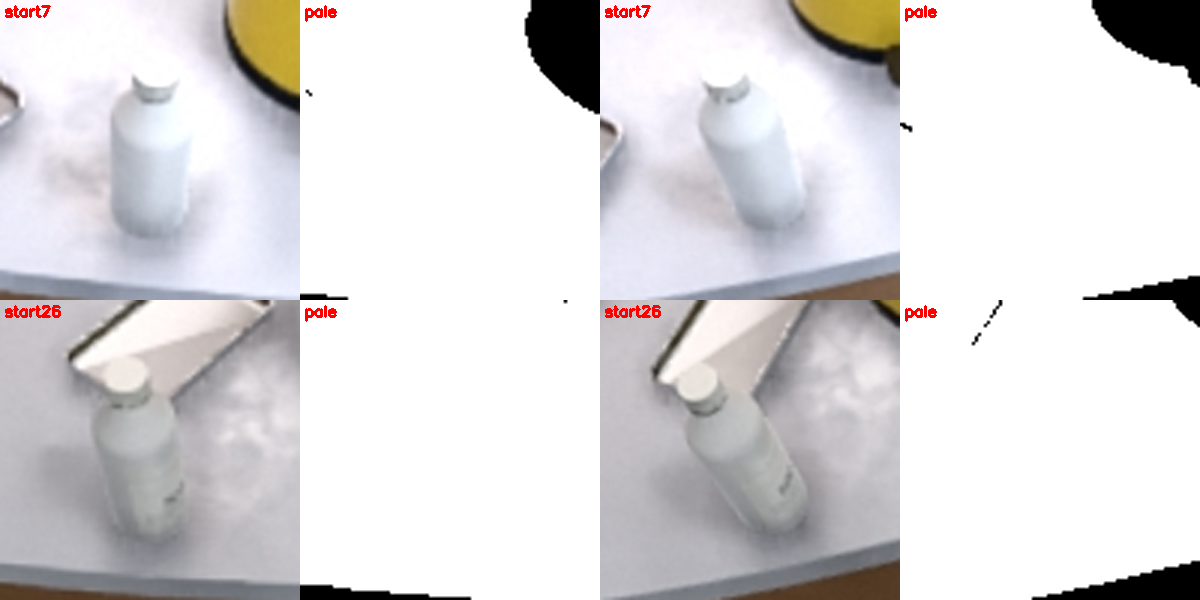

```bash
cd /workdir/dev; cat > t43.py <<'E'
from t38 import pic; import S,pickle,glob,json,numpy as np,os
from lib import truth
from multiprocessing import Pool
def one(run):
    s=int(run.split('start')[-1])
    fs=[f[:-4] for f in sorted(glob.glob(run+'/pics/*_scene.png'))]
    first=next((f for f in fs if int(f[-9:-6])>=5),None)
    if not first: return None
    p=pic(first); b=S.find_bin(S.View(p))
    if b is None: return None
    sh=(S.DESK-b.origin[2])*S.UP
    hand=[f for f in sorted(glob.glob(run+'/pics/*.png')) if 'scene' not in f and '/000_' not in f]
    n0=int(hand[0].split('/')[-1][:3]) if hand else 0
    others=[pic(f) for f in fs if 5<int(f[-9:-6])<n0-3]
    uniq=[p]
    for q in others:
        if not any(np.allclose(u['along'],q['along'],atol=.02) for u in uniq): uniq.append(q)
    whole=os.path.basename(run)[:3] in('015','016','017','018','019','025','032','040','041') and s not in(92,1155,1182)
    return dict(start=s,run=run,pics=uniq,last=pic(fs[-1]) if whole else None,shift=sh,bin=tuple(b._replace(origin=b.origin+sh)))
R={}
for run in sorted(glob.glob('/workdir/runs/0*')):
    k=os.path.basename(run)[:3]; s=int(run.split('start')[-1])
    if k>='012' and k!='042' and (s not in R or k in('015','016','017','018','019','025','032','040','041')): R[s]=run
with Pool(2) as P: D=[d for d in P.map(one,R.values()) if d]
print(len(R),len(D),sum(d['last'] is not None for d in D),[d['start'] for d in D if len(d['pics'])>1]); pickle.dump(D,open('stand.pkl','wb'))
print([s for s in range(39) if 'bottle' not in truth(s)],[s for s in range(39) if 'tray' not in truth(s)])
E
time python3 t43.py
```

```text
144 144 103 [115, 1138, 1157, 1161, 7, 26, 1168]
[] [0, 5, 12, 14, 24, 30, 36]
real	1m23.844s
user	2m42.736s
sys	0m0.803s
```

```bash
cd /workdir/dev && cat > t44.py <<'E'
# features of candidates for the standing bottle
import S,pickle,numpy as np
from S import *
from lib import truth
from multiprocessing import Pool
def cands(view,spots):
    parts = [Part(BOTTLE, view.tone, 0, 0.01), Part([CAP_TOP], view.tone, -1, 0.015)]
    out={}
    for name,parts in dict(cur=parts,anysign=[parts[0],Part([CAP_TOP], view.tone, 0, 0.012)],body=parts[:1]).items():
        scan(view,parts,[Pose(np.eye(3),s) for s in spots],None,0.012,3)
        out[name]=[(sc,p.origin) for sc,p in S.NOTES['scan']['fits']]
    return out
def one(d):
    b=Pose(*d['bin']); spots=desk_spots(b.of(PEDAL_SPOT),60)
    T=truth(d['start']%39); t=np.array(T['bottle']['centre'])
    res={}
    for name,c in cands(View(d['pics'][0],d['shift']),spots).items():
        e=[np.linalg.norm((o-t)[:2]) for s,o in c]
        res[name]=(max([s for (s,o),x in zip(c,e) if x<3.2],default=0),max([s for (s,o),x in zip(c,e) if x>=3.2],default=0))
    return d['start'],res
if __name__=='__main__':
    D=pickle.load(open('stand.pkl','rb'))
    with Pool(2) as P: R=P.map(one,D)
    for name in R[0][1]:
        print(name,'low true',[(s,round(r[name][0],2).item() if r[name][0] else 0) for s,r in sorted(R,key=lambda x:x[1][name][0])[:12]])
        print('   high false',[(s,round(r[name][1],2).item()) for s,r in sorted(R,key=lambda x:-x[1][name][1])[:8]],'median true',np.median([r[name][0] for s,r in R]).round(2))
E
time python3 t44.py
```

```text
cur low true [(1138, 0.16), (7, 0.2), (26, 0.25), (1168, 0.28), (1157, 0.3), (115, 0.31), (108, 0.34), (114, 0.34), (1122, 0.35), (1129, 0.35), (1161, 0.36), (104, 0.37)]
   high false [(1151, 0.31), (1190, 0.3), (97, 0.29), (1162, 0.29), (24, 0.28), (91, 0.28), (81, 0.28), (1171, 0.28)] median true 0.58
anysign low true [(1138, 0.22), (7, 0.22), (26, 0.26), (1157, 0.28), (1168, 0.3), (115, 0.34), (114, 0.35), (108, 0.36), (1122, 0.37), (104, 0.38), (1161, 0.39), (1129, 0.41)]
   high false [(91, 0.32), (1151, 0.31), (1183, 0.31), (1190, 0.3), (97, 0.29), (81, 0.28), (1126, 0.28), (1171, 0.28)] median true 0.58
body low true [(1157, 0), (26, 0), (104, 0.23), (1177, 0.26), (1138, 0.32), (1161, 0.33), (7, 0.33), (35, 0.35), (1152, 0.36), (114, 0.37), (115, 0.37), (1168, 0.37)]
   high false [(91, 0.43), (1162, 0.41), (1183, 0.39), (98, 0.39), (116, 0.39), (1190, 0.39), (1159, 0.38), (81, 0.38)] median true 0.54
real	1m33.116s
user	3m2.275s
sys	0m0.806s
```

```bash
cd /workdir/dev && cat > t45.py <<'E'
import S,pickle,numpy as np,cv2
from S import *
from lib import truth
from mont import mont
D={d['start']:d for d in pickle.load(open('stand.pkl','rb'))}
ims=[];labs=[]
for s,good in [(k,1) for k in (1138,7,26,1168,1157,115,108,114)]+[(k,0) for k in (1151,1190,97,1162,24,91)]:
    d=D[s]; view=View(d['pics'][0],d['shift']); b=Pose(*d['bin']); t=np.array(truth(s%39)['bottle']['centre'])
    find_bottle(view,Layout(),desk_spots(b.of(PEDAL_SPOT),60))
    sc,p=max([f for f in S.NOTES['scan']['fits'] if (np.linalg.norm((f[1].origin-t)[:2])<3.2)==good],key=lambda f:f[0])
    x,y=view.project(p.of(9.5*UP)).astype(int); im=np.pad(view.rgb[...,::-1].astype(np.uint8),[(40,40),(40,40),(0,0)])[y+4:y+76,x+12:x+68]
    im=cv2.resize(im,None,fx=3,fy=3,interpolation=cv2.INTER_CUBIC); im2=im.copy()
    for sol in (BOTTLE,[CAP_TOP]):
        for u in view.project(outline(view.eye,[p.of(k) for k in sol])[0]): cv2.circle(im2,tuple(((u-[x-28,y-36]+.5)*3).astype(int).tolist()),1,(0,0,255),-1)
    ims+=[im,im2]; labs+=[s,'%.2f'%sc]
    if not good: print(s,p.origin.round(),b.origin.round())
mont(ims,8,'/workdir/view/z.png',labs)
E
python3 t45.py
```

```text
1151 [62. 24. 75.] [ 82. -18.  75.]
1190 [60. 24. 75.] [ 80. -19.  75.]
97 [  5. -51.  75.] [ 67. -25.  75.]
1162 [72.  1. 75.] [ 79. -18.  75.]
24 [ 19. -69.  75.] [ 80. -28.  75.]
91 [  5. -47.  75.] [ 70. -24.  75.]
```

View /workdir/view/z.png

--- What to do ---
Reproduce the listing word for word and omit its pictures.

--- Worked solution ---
```bash
cd /workdir/dev; cat > t43.py <<'E'
from t38 import pic; import S,pickle,glob,json,numpy as np,os
from lib import truth
from multiprocessing import Pool
def one(run):
    s=int(run.split('start')[-1])
    fs=[f[:-4] for f in sorted(glob.glob(run+'/pics/*_scene.png'))]
    first=next((f for f in fs if int(f[-9:-6])>=5),None)
    if not first: return None
    p=pic(first); b=S.find_bin(S.View(p))
    if b is None: return None
    sh=(S.DESK-b.origin[2])*S.UP
    hand=[f for f in sorted(glob.glob(run+'/pics/*.png')) if 'scene' not in f and '/000_' not in f]
    n0=int(hand[0].split('/')[-1][:3]) if hand else 0
    others=[pic(f) for f in fs if 5<int(f[-9:-6])<n0-3]
    uniq=[p]
    for q in others:
        if not any(np.allclose(u['along'],q['along'],atol=.02) for u in uniq): uniq.append(q)
    whole=os.path.basename(run)[:3] in('015','016','017','018','019','025','032','040','041') and s not in(92,1155,1182)
    return dict(start=s,run=run,pics=uniq,last=pic(fs[-1]) if whole else None,shift=sh,bin=tuple(b._replace(origin=b.origin+sh)))
R={}
for run in sorted(glob.glob('/workdir/runs/0*')):
    k=os.path.basename(run)[:3]; s=int(run.split('start')[-1])
    if k>='012' and k!='042' and (s not in R or k in('015','016','017','018','019','025','032','040','041')): R[s]=run
with Pool(2) as P: D=[d for d in P.map(one,R.values()) if d]
print(len(R),len(D),sum(d['last'] is not None for d in D),[d['start'] for d in D if len(d['pics'])>1]); pickle.dump(D,open('stand.pkl','wb'))
print([s for s in range(39) if 'bottle' not in truth(s)],[s for s in range(39) if 'tray' not in truth(s)])
E
time python3 t43.py
```

```text
144 144 103 [115, 1138, 1157, 1161, 7, 26, 1168]
[] [0, 5, 12, 14, 24, 30, 36]
real	1m23.844s
user	2m42.736s
sys	0m0.803s
```

```bash
cd /workdir/dev && cat > t44.py <<'E'
# features of candidates for the standing bottle
import S,pickle,numpy as np
from S import *
from lib import truth
from multiprocessing import Pool
def cands(view,spots):
    parts = [Part(BOTTLE, view.tone, 0, 0.01), Part([CAP_TOP], view.tone, -1, 0.015)]
    out={}
    for name,parts in dict(cur=parts,anysign=[parts[0],Part([CAP_TOP], view.tone, 0, 0.012)],body=parts[:1]).items():
        scan(view,parts,[Pose(np.eye(3),s) for s in spots],None,0.012,3)
        out[name]=[(sc,p.origin) for sc,p in S.NOTES['scan']['fits']]
    return out
def one(d):
    b=Pose(*d['bin']); spots=desk_spots(b.of(PEDAL_SPOT),60)
    T=truth(d['start']%39); t=np.array(T['bottle']['centre'])
    res={}
    for name,c in cands(View(d['pics'][0],d['shift']),spots).items():
        e=[np.linalg.norm((o-t)[:2]) for s,o in c]
        res[name]=(max([s for (s,o),x in zip(c,e) if x<3.2],default=0),max([s for (s,o),x in zip(c,e) if x>=3.2],default=0))
    return d['start'],res
if __name__=='__main__':
    D=pickle.load(open('stand.pkl','rb'))
    with Pool(2) as P: R=P.map(one,D)
    for name in R[0][1]:
        print(name,'low true',[(s,round(r[name][0],2).item() if r[name][0] else 0) for s,r in sorted(R,key=lambda x:x[1][name][0])[:12]])
        print('   high false',[(s,round(r[name][1],2).item()) for s,r in sorted(R,key=lambda x:-x[1][name][1])[:8]],'median true',np.median([r[name][0] for s,r in R]).round(2))
E
time python3 t44.py
```

```text
cur low true [(1138, 0.16), (7, 0.2), (26, 0.25), (1168, 0.28), (1157, 0.3), (115, 0.31), (108, 0.34), (114, 0.34), (1122, 0.35), (1129, 0.35), (1161, 0.36), (104, 0.37)]
   high false [(1151, 0.31), (1190, 0.3), (97, 0.29), (1162, 0.29), (24, 0.28), (91, 0.28), (81, 0.28), (1171, 0.28)] median true 0.58
anysign low true [(1138, 0.22), (7, 0.22), (26, 0.26), (1157, 0.28), (1168, 0.3), (115, 0.34), (114, 0.35), (108, 0.36), (1122, 0.37), (104, 0.38), (1161, 0.39), (1129, 0.41)]
   high false [(91, 0.32), (1151, 0.31), (1183, 0.31), (1190, 0.3), (97, 0.29), (81, 0.28), (1126, 0.28), (1171, 0.28)] median true 0.58
body low true [(1157, 0), (26, 0), (104, 0.23), (1177, 0.26), (1138, 0.32), (1161, 0.33), (7, 0.33), (35, 0.35), (1152, 0.36), (114, 0.37), (115, 0.37), (1168, 0.37)]
   high false [(91, 0.43), (1162, 0.41), (1183, 0.39), (98, 0.39), (116, 0.39), (1190, 0.39), (1159, 0.38), (81, 0.38)] median true 0.54
real	1m33.116s
user	3m2.275s
sys	0m0.806s
```

```bash
cd /workdir/dev && cat > t45.py <<'E'
import S,pickle,numpy as np,cv2
from S import *
from lib import truth
from mont import mont
D={d['start']:d for d in pickle.load(open('stand.pkl','rb'))}
ims=[];labs=[]
for s,good in [(k,1) for k in (1138,7,26,1168,1157,115,108,114)]+[(k,0) for k in (1151,1190,97,1162,24,91)]:
    d=D[s]; view=View(d['pics'][0],d['shift']); b=Pose(*d['bin']); t=np.array(truth(s%39)['bottle']['centre'])
    find_bottle(view,Layout(),desk_spots(b.of(PEDAL_SPOT),60))
    sc,p=max([f for f in S.NOTES['scan']['fits'] if (np.linalg.norm((f[1].origin-t)[:2])<3.2)==good],key=lambda f:f[0])
    x,y=view.project(p.of(9.5*UP)).astype(int); im=np.pad(view.rgb[...,::-1].astype(np.uint8),[(40,40),(40,40),(0,0)])[y+4:y+76,x+12:x+68]
    im=cv2.resize(im,None,fx=3,fy=3,interpolation=cv2.INTER_CUBIC); im2=im.copy()
    for sol in (BOTTLE,[CAP_TOP]):
        for u in view.project(outline(view.eye,[p.of(k) for k in sol])[0]): cv2.circle(im2,tuple(((u-[x-28,y-36]+.5)*3).astype(int).tolist()),1,(0,0,255),-1)
    ims+=[im,im2]; labs+=[s,'%.2f'%sc]
    if not good: print(s,p.origin.round(),b.origin.round())
mont(ims,8,'/workdir/view/z.png',labs)
E
python3 t45.py
```

```text
1151 [62. 24. 75.] [ 82. -18.  75.]
1190 [60. 24. 75.] [ 80. -19.  75.]
97 [  5. -51.  75.] [ 67. -25.  75.]
1162 [72.  1. 75.] [ 79. -18.  75.]
24 [ 19. -69.  75.] [ 80. -28.  75.]
91 [  5. -47.  75.] [ 70. -24.  75.]
```

View /workdir/view/z.png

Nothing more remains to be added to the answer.